On the first anniversary of the Toronto G-20 Summit, the Toronto Police Service released a 70-page “after-action” report into the policing of that weekend.
The report boasts of many successes, including ensuring the safety of the G20 summit delegates and security of the summit sites at all times, but also recognizes that lessons were learned about improving officer training to more efficiently respond to “widespread criminality and mass public disorder”.Chief Blair also points out that the Toronto Police Service was given only “six months to plan for the largest security event in Canadian history”, and “there were no critical injuries or deaths during the G20 Summit”. Although the report later reveals that of the 1118 people arrested, at least “five suffered injuries that they required to go to the hospital”.

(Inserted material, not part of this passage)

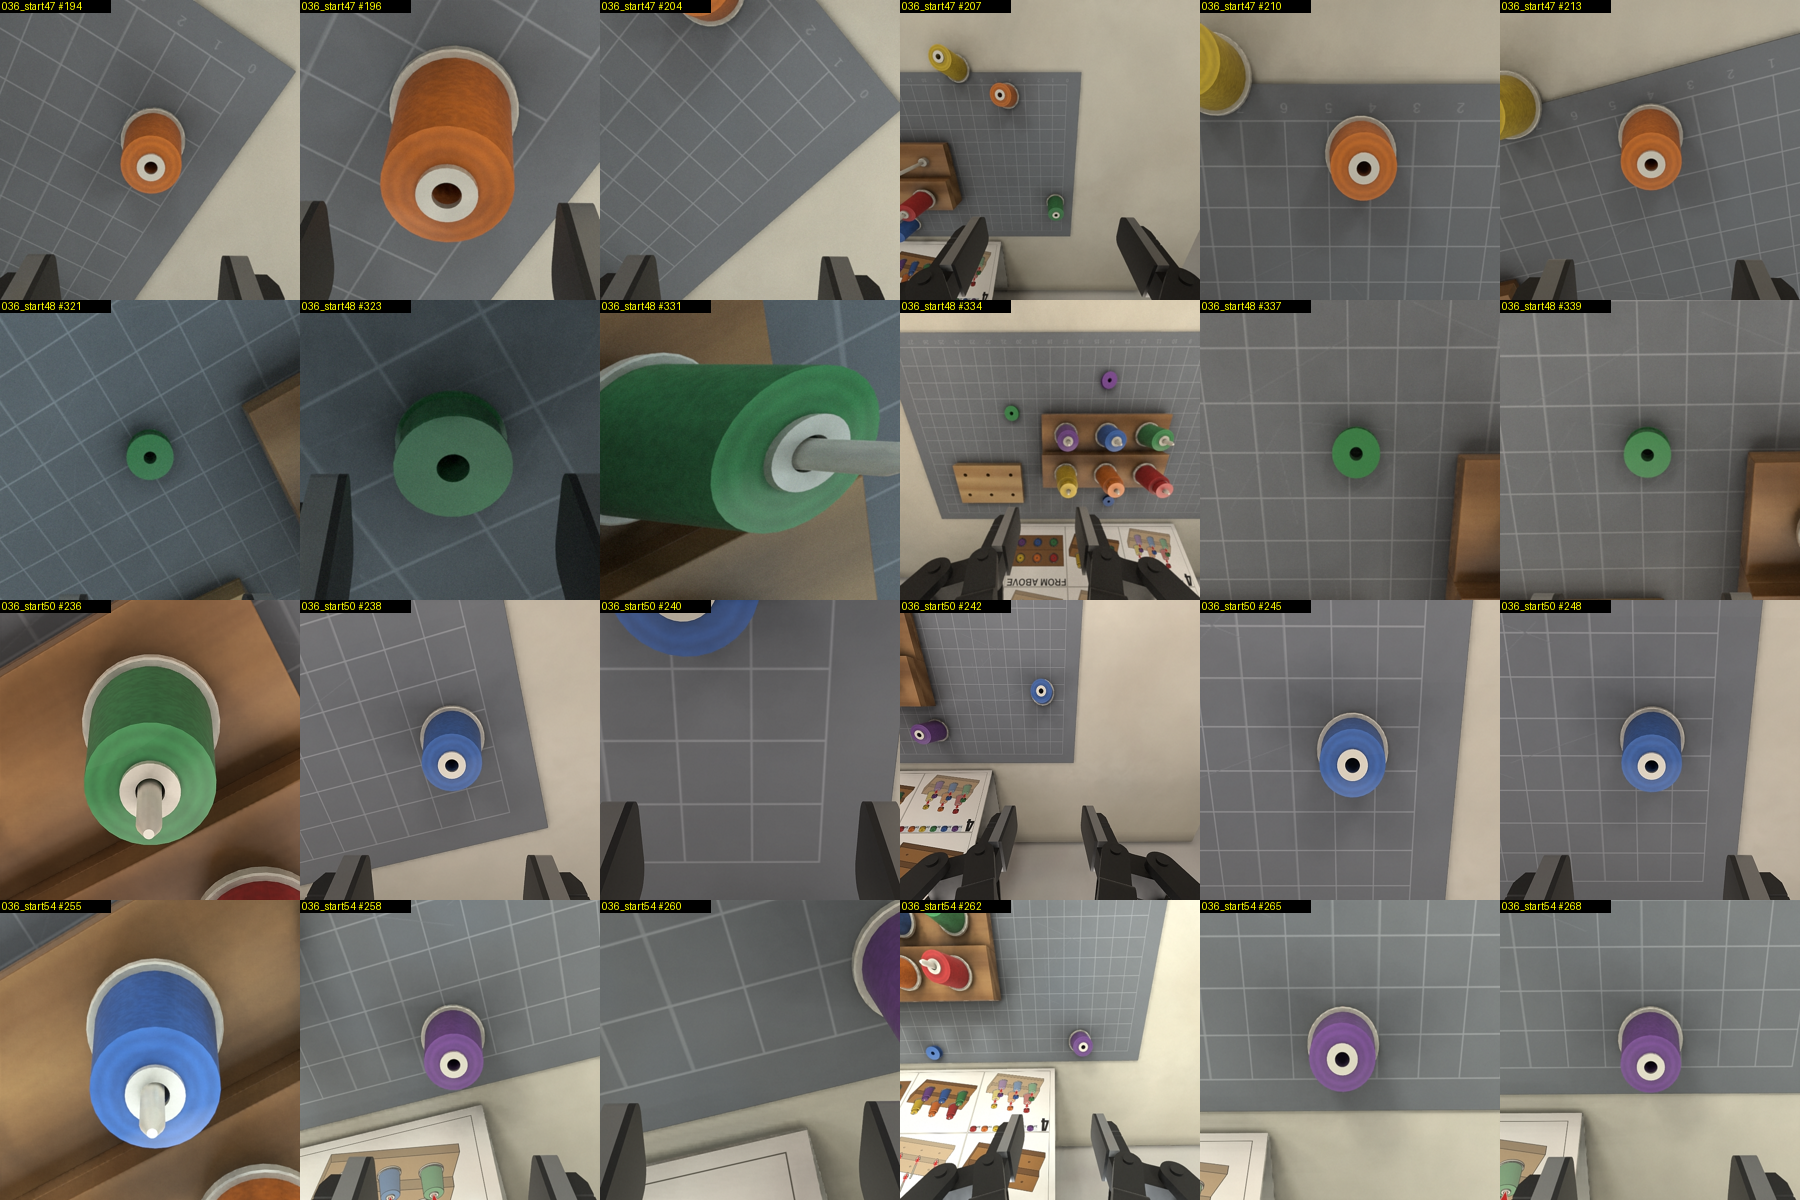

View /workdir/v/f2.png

The report provides an operational chronology into the related events, activities and peaceful and violent demonstrations in Toronto during June 18 – June 27 that the public may not be aware of and which explains some of the many individual arrests the police made. However, on the highly publicized mass “kettle” or sweeping arrests that have been the subject of much media attention, legal actions and Charter challenges, Chief Blair highlights the need to improve training and communication during operations so that officers can “more effectively respond to criminal activity and public disorder” at the investigative, arrest and processing stages.
This likely comes in response to the fact that some prisoners went hours without food and water, and faced delays of up to 36 hours before being taken before a Justice of the Peace and speaking with a lawyer, which the report described as a “breakdown in communication”. The Toronto Star reported last Friday on the story of one man that was allegedly arrested in relation to the G20 and strip-searched.
Some, including well-known criminal and constitutional lawyer Clayton Ruby, have been quick to dispel time and training as justification for being unprepared and overburdened. “They spent a billion dollars, it is not possible for them to be overwhelmed […] my daughter could do better.”
The Canadian Civil Liberties Association (CCLA), a national organization constituted to promote respect for and observance of fundamental human rights and civil liberties, describes the G20 as the dawning of a new era of policing techniques being foisted on the legal system and a “test of our accountability mechanisms, whether they work appropriately and whether they are sufficient. And they are not.” The CCLA argues that given the volume of identifiable police officers and forces involved in the G20, a single body is necessary to review their conduct and impose sanctions where appropriate.
Chief Blair’s report indicates that “108 officers have received disciplinary action for removal of identification” and “1 officer was charged under the Criminal Code for Assault with a Weapon”. Yet, the report does not disclose the nature of the disciplinary action and internal investigations the Toronto Police Service’s Professional Standards Unit is managing or supporting.
While the report does include ten laudable recommendations for improving the Toronto Police Service’s ability to police future large-scale events, the report does not address or answer many outstanding questions that linger after the G20. Improving communication within the Force and to the public, police training and policy will certainly help, but more will be required to ensure events do not repeat themselves and those guilty of wrongdoing are held accountable.
The apparent disregard of policies governing officer identification, use of force and searches during the G20 poses serious questions about how effective policy and deployment reform will really be in ensuring that the police “respect the democratic right of individuals to demonstrate” and “freedoms of thought, belief, opinion, expression and peaceful assembly”. For example, the report does not go on to clarify why protocol was not followed for the kettling containment technique, which requires that “persons not involved in the event must have both a route of egress from and the opportunity to leave the affected area”.
The contention that mass arrests be undertaken to disperse crowds to prevent a small number of vandals breaching the peace is unlikely to pass constitutional scrutiny. Consequently, in a report entitled Caught in the Act, which was released in December 2010, Ontario’s Ombudsman Andre Marin labeled the G20 policing as “the most massive compromise of civil liberties in Canadian history”.
However, the Ombudsman also singled out Toronto Police, and the Chief in particular, for refusing to cooperate with his investigation into the “secret” Public Works Protection Act legislation and policing surrounding the G20 Summit. Now that Chief Blair and the Toronto Police Service have pledged to “cooperate fully” with independent reviews by the Special Investigations Unit, Toronto Police Services Board, Office of the Independent Police Review Director and former Chief Justice Roy McMurtry on behalf of the Province of Ontario, it remains to be seen how that will help bring about reform in the aftermath of the G20 and lawsuits facing the Toronto Police Service.